There are many genetic causes of cancer: while some mutations are inherited from our parents, others are acquired all throughout our life due to external factors or due to mistakes in copying DNA. Large-scale genome sequencing has revolutionized the identification of cancers driven by the latter group of mutations—somatic mutations—but it has not been as effective in the identification of the inherited genetic variants that predispose to cancer. The main source for identifying these inherited mutations is still family studies.

Researchers have developed a new statistical method to identify cancer predisposition genes from tumor sequencing data. The method allows researchers to find risk variants without a control sample, meaning that they do not need to compare cancer patients to groups of healthy people.

“Our results show that the new cancer predisposition genes may have an important role in many types of cancer. For example, they were associated with 14% of ovarian tumors, 7% of breast tumors, and to about 1 in 50 of all cancers. For example, inherited variants in one of the newly proposed risk genes—NSD1—may be implicated in at least 3 out of 1,000 cancer patients,” explains Fran Supek, group leader of the Genome Data Science Lab at IRB Barcelona.

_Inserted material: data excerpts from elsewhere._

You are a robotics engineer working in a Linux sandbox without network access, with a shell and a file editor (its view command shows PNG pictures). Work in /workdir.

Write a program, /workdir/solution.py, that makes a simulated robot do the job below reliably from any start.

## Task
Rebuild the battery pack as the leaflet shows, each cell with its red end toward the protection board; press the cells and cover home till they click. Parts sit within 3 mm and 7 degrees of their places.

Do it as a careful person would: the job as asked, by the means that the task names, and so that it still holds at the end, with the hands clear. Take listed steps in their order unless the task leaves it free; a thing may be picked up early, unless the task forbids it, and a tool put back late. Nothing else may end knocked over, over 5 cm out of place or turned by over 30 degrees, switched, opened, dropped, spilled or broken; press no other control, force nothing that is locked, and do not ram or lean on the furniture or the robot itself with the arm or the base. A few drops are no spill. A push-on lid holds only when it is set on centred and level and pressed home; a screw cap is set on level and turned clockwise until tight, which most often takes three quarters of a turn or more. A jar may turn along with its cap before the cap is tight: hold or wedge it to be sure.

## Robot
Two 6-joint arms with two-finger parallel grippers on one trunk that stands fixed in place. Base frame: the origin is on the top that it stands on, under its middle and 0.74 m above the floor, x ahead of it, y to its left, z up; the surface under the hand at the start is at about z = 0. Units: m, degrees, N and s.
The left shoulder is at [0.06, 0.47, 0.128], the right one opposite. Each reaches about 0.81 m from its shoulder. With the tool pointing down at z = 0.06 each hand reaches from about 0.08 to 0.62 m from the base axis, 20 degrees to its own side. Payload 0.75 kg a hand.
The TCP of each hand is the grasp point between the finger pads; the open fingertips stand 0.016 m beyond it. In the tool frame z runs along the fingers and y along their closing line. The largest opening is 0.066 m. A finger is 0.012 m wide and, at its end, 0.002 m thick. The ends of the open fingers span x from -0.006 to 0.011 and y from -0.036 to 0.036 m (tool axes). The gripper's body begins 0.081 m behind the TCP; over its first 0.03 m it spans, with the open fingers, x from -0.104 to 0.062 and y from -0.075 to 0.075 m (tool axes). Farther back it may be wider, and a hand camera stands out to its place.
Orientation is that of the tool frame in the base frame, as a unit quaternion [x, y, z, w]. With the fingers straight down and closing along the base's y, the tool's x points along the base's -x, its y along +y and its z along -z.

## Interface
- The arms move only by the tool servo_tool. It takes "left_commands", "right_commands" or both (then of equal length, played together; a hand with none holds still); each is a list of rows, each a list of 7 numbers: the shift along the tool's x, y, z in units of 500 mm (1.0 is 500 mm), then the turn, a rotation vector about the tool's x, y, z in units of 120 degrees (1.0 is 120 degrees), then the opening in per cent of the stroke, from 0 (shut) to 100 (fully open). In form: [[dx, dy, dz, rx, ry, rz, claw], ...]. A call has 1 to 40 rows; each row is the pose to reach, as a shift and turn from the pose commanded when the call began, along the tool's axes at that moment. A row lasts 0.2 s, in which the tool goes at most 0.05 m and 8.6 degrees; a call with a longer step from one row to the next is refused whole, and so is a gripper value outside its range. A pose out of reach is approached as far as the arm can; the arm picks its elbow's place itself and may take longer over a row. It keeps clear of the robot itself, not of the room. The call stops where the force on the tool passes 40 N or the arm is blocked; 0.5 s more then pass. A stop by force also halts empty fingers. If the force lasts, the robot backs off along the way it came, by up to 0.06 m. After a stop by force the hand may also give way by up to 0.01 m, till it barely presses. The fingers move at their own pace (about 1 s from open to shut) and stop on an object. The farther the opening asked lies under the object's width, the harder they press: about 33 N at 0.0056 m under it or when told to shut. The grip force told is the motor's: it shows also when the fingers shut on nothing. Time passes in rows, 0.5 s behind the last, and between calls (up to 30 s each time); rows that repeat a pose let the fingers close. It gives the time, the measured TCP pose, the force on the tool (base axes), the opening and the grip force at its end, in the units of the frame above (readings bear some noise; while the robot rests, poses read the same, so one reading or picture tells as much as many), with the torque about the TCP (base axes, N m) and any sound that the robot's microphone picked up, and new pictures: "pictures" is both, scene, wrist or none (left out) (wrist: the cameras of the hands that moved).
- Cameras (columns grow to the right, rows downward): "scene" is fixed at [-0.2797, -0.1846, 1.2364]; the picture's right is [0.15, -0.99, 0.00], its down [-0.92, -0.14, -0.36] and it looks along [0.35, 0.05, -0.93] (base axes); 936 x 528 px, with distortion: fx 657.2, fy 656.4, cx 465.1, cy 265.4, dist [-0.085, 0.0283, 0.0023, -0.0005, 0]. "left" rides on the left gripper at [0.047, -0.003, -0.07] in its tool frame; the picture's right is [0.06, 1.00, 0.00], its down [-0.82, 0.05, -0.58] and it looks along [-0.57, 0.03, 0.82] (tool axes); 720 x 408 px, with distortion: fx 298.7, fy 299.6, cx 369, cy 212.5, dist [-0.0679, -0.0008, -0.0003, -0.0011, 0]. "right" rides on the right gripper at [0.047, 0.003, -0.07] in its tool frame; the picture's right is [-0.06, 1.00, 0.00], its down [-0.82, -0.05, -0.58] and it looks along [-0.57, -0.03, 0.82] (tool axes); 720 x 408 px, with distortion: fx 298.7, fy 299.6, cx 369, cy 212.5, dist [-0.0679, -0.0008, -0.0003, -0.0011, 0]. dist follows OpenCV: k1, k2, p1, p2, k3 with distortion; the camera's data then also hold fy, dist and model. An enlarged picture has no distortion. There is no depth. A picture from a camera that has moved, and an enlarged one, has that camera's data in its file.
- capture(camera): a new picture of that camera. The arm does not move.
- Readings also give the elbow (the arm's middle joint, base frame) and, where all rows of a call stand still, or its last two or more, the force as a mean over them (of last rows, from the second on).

The work, which is published in Nature Communications, presents their statistical method ALFRED and identifies 13 candidate cancer predisposition genes, of which 10 are new. “We applied our method to the genome sequences of more than 10,000 cancer patients with 30 different tumor types and identified known and new possible cancer predisposition genes that have the potential to contribute substantially to cancer risk,” says Ben Lehner, principal investigator of the study.

The researchers worked with genome data from several cancer studies from around the world, including The Cancer Genome Atlas (TCGA) project and also from several projects having nothing to do with cancer research.